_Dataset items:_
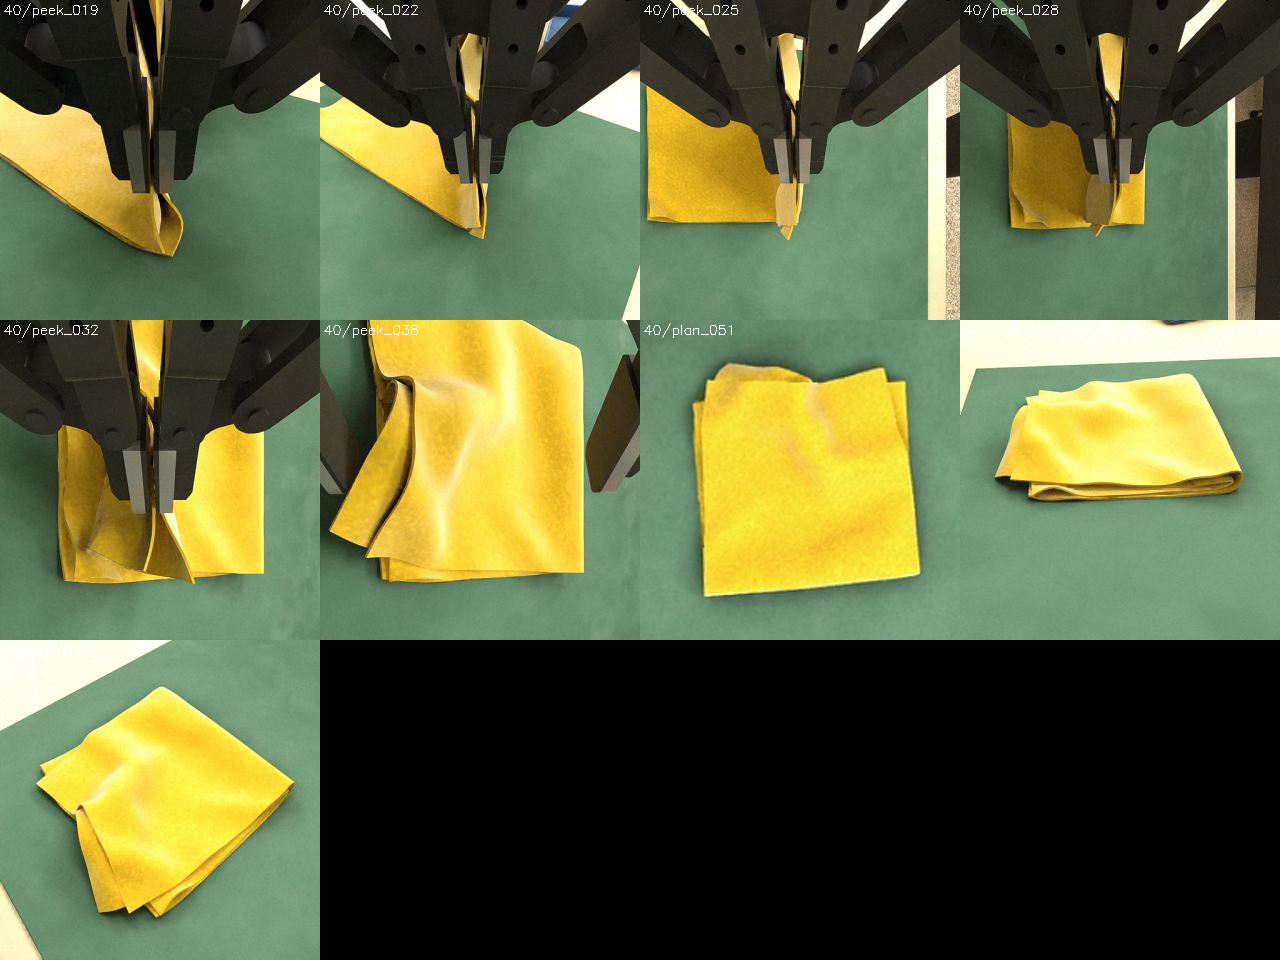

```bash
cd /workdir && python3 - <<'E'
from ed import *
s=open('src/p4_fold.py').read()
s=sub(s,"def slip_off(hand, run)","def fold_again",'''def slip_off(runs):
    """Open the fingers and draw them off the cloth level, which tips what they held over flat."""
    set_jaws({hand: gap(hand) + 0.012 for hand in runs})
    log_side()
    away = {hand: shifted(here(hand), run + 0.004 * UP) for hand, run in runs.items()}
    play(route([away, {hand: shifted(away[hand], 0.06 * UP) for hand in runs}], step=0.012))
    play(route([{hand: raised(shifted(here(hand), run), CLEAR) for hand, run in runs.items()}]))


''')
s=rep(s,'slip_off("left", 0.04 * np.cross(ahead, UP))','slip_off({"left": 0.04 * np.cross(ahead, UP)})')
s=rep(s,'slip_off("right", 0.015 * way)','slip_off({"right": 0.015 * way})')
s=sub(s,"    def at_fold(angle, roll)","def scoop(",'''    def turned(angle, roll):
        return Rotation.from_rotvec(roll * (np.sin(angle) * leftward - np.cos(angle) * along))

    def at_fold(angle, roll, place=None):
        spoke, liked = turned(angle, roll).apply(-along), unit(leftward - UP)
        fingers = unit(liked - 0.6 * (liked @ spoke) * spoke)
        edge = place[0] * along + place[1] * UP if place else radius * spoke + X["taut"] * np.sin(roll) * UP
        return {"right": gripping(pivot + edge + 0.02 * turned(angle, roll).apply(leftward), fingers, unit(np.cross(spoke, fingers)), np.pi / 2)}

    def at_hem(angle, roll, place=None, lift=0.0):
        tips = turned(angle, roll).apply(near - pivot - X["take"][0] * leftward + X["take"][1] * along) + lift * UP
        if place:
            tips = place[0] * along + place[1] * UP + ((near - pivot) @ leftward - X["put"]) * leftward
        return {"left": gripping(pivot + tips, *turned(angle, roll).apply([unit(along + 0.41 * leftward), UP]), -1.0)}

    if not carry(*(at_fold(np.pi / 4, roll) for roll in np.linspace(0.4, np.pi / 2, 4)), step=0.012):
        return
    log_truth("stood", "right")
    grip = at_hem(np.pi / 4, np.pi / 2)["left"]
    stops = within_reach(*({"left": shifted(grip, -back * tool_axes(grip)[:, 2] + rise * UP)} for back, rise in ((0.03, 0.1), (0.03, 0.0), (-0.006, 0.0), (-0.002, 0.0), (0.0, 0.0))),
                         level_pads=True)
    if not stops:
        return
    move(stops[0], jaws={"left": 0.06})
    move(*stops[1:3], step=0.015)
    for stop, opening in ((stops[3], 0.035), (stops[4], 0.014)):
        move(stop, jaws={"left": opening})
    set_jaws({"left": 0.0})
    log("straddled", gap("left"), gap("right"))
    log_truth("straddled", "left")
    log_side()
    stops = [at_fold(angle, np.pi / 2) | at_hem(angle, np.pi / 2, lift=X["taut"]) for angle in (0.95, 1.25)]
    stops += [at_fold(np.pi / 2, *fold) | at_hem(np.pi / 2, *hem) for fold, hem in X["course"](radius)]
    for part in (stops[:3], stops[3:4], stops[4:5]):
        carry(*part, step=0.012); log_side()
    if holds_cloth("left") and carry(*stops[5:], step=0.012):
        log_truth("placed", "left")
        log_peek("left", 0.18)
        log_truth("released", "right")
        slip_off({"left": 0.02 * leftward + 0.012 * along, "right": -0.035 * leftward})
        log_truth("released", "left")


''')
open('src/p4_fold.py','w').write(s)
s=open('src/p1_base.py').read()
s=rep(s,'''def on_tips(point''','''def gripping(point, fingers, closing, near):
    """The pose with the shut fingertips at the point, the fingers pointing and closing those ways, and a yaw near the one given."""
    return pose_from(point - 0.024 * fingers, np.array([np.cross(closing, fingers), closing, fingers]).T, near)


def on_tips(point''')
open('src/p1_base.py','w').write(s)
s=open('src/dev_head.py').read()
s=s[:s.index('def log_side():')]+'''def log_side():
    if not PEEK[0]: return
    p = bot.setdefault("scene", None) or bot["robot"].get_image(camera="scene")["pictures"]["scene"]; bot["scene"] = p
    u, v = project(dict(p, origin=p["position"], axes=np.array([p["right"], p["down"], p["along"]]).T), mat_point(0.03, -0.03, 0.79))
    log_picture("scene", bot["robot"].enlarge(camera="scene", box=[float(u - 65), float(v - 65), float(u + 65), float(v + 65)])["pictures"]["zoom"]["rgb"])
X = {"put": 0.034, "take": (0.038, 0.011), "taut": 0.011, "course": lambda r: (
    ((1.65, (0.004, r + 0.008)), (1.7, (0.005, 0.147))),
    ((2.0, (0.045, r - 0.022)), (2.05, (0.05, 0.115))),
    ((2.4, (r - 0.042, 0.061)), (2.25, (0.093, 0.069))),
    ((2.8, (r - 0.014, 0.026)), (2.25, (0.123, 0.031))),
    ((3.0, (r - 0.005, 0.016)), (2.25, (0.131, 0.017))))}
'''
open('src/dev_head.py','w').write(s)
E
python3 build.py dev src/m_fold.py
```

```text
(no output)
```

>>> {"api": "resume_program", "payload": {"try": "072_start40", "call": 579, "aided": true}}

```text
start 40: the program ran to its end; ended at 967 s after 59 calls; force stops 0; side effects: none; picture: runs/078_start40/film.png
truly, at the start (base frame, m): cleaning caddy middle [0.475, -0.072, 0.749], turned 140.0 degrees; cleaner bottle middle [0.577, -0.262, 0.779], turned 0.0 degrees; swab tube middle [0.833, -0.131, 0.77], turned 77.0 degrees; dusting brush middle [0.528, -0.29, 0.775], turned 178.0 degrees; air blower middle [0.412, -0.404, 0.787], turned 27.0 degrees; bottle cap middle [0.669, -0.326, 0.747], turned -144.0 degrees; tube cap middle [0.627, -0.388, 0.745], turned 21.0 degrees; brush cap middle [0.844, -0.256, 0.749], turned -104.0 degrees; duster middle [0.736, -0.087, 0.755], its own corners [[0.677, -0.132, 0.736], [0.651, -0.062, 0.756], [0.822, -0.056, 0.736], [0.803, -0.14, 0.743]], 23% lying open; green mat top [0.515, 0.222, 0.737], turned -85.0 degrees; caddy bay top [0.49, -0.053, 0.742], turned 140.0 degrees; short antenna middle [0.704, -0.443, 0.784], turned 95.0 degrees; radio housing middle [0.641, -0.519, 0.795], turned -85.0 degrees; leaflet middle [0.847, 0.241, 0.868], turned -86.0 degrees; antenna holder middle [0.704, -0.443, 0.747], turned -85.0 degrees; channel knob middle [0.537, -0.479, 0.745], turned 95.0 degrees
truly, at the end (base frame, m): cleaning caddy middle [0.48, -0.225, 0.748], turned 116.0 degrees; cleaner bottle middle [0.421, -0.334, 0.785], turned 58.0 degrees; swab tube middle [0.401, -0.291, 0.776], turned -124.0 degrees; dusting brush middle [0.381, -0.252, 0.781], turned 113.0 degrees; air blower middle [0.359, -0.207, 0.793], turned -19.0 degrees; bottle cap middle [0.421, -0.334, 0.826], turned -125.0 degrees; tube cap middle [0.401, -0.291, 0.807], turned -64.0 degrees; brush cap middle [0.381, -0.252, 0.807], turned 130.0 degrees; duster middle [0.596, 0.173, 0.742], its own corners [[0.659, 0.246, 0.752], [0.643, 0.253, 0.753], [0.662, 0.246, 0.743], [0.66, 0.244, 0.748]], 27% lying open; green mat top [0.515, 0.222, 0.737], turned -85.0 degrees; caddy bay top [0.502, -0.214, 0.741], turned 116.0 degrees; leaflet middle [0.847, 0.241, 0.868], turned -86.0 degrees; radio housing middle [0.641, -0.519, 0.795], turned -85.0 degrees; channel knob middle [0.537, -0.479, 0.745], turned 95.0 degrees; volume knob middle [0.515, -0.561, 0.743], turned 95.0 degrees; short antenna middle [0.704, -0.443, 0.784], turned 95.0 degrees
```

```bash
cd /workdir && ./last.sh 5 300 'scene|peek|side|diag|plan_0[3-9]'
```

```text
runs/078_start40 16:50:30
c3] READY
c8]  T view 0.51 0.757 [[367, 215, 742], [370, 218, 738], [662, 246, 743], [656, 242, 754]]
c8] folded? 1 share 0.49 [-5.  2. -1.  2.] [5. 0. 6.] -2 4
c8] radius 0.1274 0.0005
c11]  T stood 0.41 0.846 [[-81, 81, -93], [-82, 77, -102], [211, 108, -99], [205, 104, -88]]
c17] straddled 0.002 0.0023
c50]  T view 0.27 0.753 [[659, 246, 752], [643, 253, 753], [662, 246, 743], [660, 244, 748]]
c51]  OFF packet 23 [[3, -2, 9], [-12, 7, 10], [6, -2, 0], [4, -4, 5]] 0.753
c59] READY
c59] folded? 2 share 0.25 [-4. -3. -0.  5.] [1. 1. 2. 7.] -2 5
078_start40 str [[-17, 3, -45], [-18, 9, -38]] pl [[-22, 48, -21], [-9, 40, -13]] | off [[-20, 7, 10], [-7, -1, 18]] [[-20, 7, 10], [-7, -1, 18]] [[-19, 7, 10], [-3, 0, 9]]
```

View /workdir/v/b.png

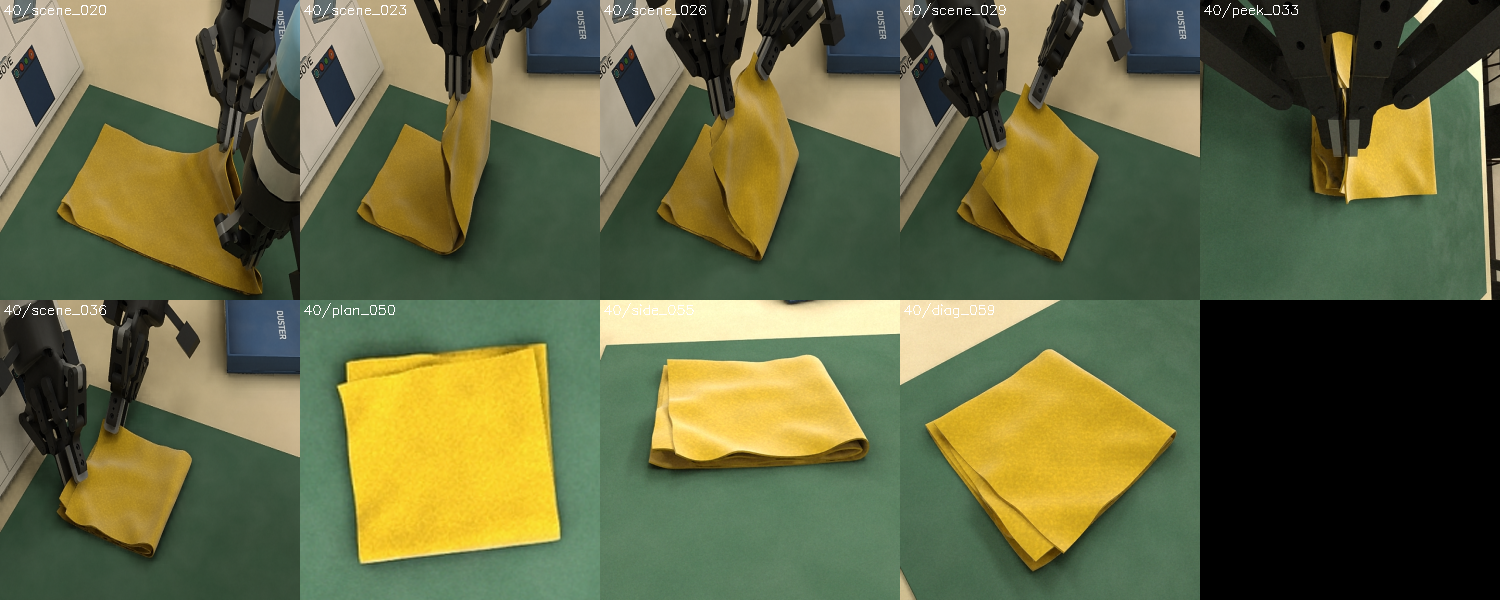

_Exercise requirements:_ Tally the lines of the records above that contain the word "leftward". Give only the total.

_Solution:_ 7